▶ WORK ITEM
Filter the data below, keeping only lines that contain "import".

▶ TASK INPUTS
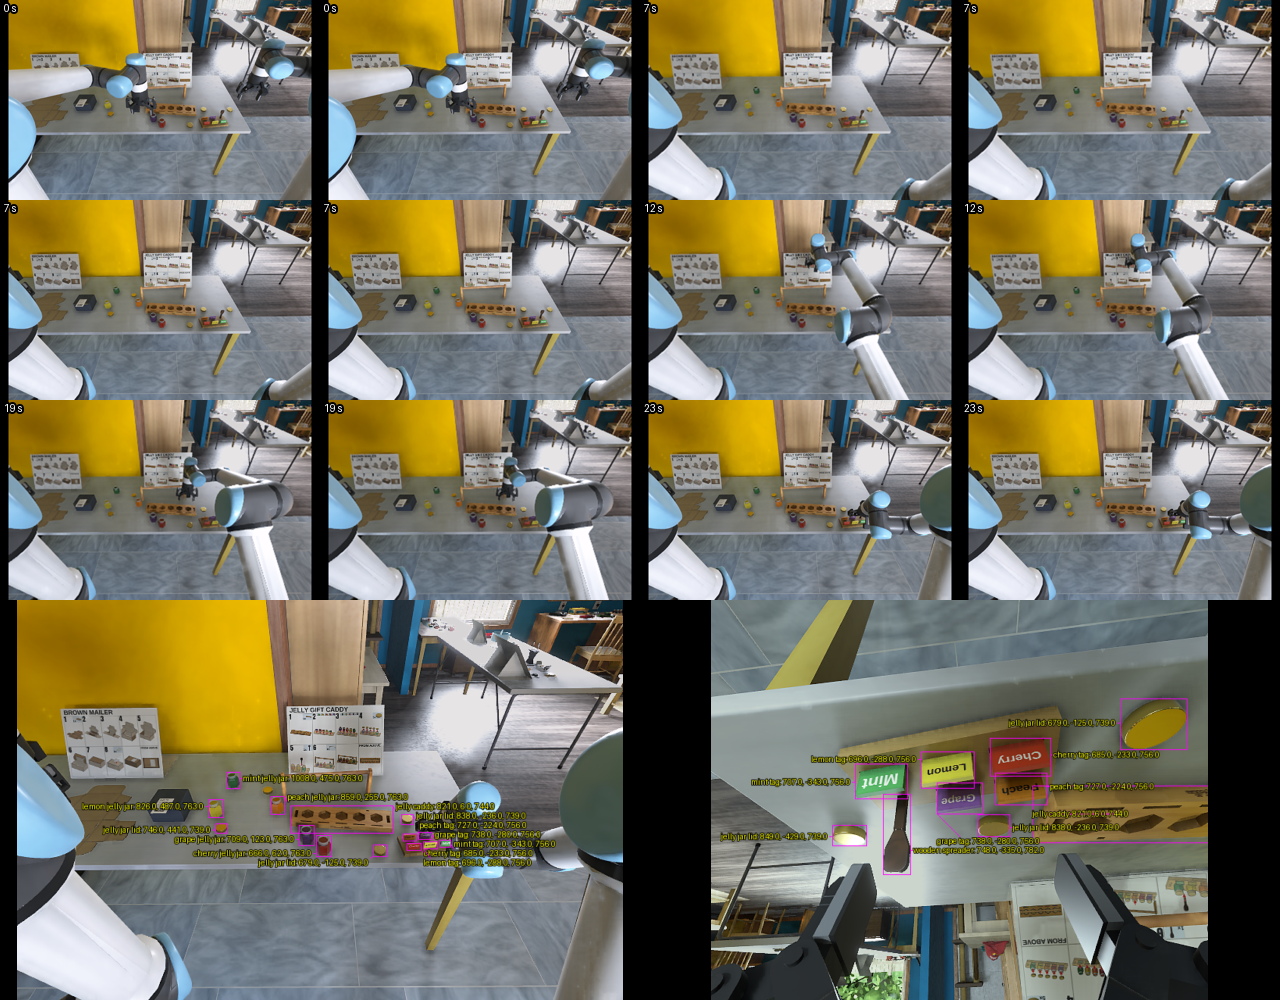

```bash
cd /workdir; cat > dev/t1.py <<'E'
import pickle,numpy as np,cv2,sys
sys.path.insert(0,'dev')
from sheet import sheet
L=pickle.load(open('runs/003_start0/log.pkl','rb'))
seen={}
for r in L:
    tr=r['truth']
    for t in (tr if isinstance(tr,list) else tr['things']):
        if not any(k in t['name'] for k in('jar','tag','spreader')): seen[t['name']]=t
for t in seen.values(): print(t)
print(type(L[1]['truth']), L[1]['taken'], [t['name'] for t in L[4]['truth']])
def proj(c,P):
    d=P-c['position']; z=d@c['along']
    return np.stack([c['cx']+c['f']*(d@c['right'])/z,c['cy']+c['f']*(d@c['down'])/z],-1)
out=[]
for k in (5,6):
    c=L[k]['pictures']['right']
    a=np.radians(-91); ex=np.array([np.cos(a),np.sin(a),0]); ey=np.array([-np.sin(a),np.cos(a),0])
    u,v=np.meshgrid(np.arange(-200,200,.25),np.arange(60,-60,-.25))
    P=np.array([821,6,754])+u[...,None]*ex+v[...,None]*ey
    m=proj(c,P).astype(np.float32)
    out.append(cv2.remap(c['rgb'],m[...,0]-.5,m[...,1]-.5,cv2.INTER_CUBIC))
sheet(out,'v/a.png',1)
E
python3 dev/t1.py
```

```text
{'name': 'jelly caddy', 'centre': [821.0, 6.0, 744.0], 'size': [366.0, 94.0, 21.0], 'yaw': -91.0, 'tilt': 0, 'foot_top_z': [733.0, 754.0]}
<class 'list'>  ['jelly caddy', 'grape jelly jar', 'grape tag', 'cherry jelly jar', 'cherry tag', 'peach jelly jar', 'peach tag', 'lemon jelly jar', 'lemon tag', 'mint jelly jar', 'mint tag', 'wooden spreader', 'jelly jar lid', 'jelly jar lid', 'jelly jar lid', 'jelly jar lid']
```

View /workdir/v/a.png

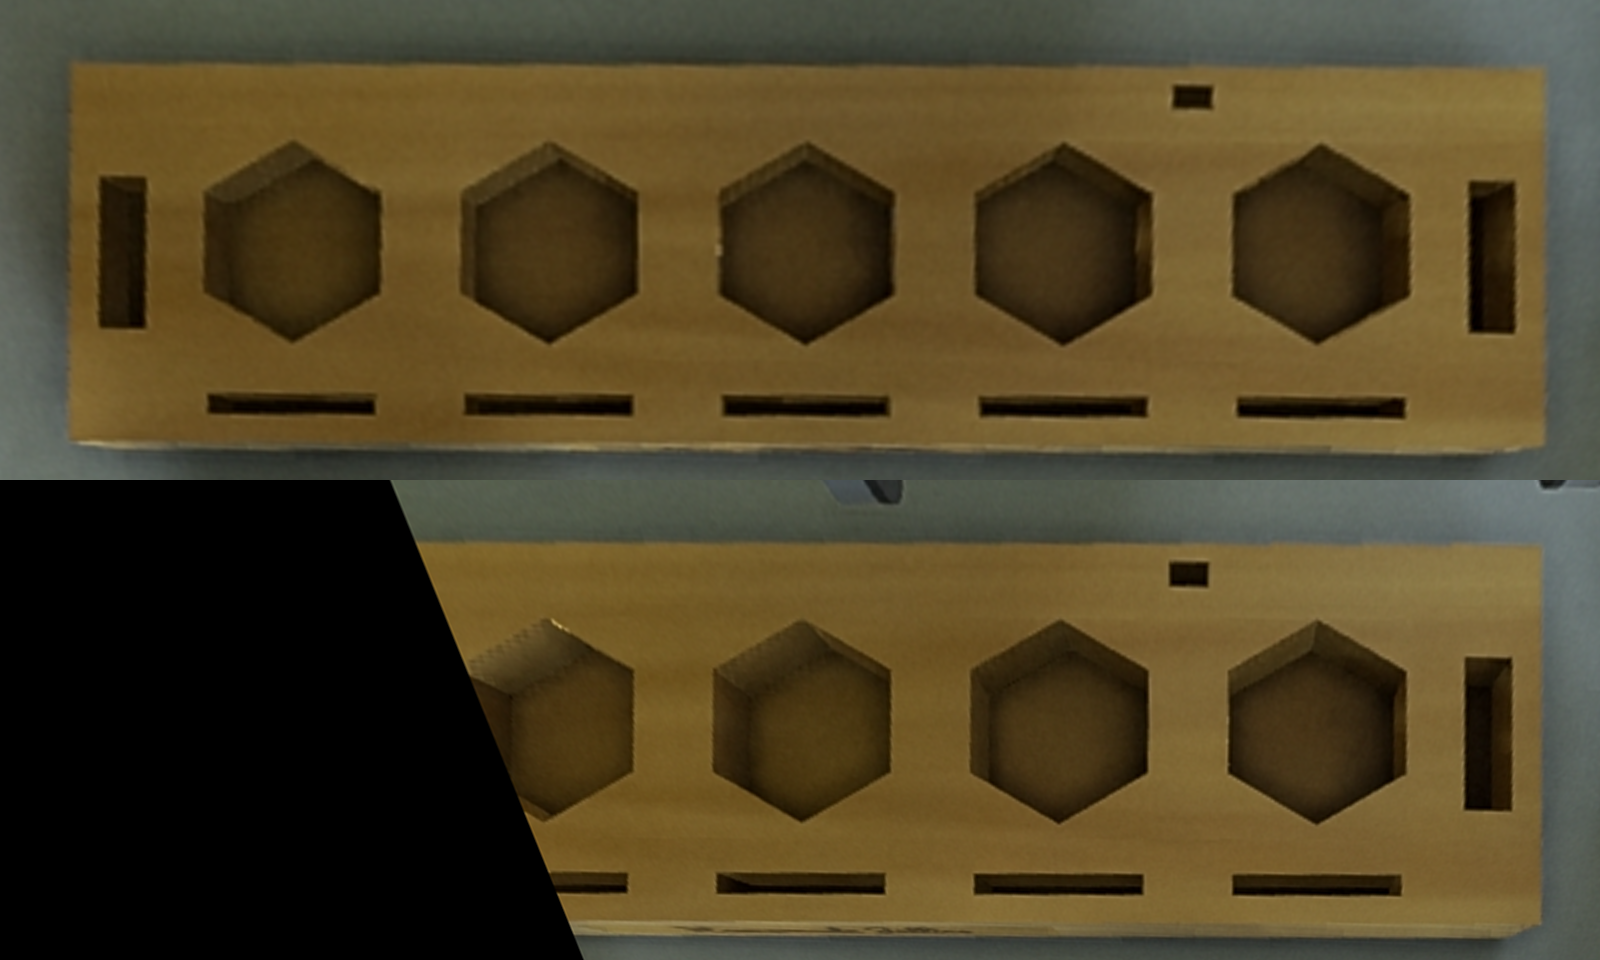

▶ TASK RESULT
import pickle,numpy as np,cv2,sys
from sheet import sheet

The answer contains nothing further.